O Rio de Janeiro do seu Luiz

Outro dia fui fazer uma matéria, aquela da Girlene e das remoções, que comentei por aqui, e, ao me despedir, um dos entrevistados, o seu Luiz, me pediu para esperar. “Vou te dar um presente.”

Abriu a porta da oficina, correu ligar um botão e de repente não estávamos mais na favela Metrô Mangueira, mas na ponte Rio Niterói, no Joá, em Copacabana, acompanhando os bombeiros resgatarem de helicóptero os turistas desatentos na praia. O fotógrafo, encantado, só dizia. “Tu tem que voltar com vídeo, tem que voltar!”

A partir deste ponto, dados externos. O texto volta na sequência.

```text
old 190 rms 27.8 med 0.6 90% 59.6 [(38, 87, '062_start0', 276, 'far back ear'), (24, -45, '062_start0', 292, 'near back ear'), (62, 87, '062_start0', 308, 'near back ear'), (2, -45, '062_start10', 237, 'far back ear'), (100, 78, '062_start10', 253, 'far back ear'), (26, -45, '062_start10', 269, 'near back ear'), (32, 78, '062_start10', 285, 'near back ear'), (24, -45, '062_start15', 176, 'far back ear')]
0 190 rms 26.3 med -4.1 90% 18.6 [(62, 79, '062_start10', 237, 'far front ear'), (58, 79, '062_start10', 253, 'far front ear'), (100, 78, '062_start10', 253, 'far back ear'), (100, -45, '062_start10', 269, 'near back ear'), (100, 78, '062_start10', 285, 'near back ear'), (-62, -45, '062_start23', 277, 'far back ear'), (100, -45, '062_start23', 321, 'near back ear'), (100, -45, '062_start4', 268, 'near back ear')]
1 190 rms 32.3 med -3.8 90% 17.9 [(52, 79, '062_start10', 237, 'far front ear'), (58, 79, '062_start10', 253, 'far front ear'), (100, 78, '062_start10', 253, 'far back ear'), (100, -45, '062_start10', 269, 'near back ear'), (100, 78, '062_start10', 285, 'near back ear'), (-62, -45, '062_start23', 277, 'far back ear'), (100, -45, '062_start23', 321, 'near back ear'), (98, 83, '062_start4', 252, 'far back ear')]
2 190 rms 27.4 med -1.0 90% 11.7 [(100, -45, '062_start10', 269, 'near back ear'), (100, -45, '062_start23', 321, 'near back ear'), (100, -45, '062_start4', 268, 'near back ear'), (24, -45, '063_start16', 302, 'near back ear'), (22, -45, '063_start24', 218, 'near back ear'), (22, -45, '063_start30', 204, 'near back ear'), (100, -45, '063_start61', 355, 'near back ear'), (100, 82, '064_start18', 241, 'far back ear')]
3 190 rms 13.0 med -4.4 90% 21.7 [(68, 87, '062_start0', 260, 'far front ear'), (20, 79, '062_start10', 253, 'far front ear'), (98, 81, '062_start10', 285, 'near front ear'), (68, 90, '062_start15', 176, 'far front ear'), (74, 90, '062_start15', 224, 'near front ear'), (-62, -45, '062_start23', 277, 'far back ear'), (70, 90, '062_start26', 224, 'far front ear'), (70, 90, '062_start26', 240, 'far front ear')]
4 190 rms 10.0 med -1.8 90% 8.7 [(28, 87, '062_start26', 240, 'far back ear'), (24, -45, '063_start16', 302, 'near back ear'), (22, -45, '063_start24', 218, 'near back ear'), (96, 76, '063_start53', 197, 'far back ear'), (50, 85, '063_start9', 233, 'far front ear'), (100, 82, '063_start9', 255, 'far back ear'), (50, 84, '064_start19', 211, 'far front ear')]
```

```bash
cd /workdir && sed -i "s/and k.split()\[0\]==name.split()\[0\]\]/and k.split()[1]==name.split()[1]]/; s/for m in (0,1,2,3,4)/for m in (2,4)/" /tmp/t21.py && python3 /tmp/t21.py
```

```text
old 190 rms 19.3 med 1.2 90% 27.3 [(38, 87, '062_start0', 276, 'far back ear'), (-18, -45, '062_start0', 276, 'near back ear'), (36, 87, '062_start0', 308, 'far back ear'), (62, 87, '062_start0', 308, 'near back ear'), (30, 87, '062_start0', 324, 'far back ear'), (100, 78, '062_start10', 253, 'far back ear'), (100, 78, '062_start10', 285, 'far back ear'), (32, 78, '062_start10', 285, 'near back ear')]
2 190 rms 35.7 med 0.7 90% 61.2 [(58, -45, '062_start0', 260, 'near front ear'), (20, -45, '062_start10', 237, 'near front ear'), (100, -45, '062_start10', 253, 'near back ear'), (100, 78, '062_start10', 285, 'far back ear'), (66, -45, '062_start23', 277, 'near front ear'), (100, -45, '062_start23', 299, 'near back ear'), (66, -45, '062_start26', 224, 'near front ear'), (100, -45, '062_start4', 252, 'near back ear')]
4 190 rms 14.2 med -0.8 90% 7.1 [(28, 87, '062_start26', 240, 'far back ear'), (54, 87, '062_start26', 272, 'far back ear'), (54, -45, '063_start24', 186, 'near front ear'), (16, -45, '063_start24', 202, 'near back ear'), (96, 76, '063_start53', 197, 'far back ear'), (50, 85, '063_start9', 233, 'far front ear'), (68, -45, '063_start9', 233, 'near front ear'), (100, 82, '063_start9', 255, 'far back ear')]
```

Volta e meia ganho alguma coisa de entrevistados – camiseta, boné, comida -, mas está foi a primeira vez que alguém me deu uma história. Se eu pudesse, nem tinha escrito nada. Só deixava ele aí falando com graça e malemolência do Rio que construiu na garagem entre um ensaio de trompete e um radiador estragado. 

Acabou que voltei com a grande Taís Vilela, que costurou num vídeo de uma delicadeza ímpar todo o nosso deslumbramento.

Segue um trechinho da matéria:

(foto do Fernando Maia/UOL)

No Rio de Janeiro de Luiz Silveira, 47, nunca há engarrafamentos e todos os dias são dias de praia. Também é possível cruzar a avenida Brasil e a ponte Rio-Niterói em minutos e pegar, sem fila, o bondinho até o Pão de Açúcar.
Mecânico e soldador, ele se orgulha de ter reconstituído boa parte da capital fluminense entre as quatro paredes da garagem de sua oficina, na favela Metrô Mangueira, comunidade vizinha ao Estádio do Maracanã e que a Prefeitura do Rio de Janeiro tenta remover desde 2010. Pelas mãos de Luiz, antigos pedaços de motores e peças encontradas no lixo se transformam em pontes, prédios e cenários típicos cariocas.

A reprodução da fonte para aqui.